B.J. Pinchbeck is slouched into his father’s enormous easy chair, his left hand wiggling a wireless mouse while the rest of his body sinks deeper into the cushions. A keyboard—also wireless—sits in the center of his lap, and it makes a familiar clicka-click-click as B.J. (everyone calls him Beege) scrolls through a zillion computer files on a massive monitor that looks like a television. All of a sudden, a black-and-white movie is zooming by, and there’s Beege up on the screen, clowning around with three friends in an empty gravel pit. Small clumps of shaggy hair are falling into his eyes as he looks straight into the camera and grins. “I’m a horrible actor,” he says quietly, with one leg now hanging over the chair, the keyboard still sitting on his lap. “I always laugh.”

Beege is 17 years old, and a senior at New Brighton Area High School, which is an hour north of Pittsburgh, on the way to Beaver Falls. New Brighton itself is a tidy, unexceptional town, and B.J.’s house is mostly what you’d expect: neat as a pin, with wall-to-wall carpeting and a few subtle touches of rural American decorating here and there. A wide entertainment center is given prominent placement in the living room. The dining-room table looks barely used. A postage-stamp-sized lawn is somehow freshly green, even at the tail end of winter. But it was inside the cramped room just off the front entrance—nothing more than a small study, really—where, eight years ago, at age 9, B.J. launched a Web site that would change his life for good.

“It was a spur-of-the-moment thing,” says B.J.’s dad, Bruce, who’s in the car now, talking on his cell phone and coming home from the office. “It was not something that we gave great thought to. I helped him with the links, and he took it from there.”

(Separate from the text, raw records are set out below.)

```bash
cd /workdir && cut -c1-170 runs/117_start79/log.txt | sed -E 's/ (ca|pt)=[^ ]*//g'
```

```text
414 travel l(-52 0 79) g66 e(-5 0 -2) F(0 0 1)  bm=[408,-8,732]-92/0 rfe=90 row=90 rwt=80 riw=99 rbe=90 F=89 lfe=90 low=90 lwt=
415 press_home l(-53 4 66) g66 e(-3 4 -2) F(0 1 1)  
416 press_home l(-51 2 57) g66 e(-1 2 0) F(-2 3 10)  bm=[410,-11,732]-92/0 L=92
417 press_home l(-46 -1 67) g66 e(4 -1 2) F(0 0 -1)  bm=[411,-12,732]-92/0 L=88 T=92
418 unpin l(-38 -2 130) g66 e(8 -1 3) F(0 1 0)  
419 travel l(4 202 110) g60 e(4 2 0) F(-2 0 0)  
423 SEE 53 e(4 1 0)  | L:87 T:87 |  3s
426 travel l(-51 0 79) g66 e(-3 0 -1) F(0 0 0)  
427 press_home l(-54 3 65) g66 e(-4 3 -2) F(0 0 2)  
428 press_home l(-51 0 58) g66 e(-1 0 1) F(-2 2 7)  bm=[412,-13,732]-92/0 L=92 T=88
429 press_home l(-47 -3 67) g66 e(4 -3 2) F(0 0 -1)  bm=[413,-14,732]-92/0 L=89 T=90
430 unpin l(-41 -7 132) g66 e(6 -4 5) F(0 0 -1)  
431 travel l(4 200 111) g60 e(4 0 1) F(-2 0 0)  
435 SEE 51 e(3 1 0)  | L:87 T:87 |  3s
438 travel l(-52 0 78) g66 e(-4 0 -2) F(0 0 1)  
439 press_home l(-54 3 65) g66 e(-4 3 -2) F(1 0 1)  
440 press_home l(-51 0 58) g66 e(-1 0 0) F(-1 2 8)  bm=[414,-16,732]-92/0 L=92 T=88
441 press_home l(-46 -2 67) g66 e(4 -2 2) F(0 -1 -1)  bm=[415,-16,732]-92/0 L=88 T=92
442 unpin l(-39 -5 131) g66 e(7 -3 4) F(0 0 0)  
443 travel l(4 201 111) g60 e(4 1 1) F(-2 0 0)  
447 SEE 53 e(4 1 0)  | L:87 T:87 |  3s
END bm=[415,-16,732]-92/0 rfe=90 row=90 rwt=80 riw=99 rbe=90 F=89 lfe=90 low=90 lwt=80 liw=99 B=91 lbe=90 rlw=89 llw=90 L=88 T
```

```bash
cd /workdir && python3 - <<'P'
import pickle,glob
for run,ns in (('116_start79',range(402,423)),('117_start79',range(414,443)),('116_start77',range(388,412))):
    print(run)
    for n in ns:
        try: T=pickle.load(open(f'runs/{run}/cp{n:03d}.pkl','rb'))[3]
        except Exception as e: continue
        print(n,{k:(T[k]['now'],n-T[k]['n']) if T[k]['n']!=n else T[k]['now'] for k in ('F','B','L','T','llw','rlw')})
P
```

“ B.J. Pinchbeck’s Homework Helper” is the Web site Bruce is talking about, and he’s right: In the beginning, it was a weekend project. A two-day thing. Nothing more. After all, Beege was just a regular kid. Nine years old. Needed help with his homework. After school, Bruce and B.J. would hack their way through the Internet, looking for reliable information about school stuff, like science, geography, current affairs. Back then, in 1996, the Web was sparse, disorganized and lawless, so after downloading a free program that would easily let them build their own Web site, Bruce and B.J. had a brainstorm: They’d clock some serious time scouring the Internet for educational information, and both of them would decide if a particular site was any good or not. Then they’d forget about the bad sites and list the good ones—like Bill Nye the Science Guy or Artcyclopedia.com—on their Web page. That way, Beege would always have a site to visit when he needed help with a project or a book report, and Bruce would log some quality time to boot. Couldn’t miss. And as it turns out, it didn’t.

“It was weird,” says B.J.’s mother, Vicki, who’s standing in the driveway. “Because he was my little B.J.!” The media circus started early, when Beege was still in elementary school. To this day, no one in the family can quite decide how the site caught on as it did. “Homework Helper” was really nothing more than a collection of well-organized links—but nonetheless, roughly 10,000 visitors stopped by a day at one point, and B.J. occasionally sees hundreds of e-mail messages a week from fans, who ask about his hobbies or wonder if he’d like to be pen pals. About four years ago, a camera crew from the Oxygen Network came to videotape B.J. zooming around the neighborhood on a pair of in-line skates. A host from “Good Morning America” interviewed him on the stoop of his parents’ house and asked if he had lots of girlfriends now that his Web site was such a smash. “I don’t know!” he said, embarrassed. He was 12 years old.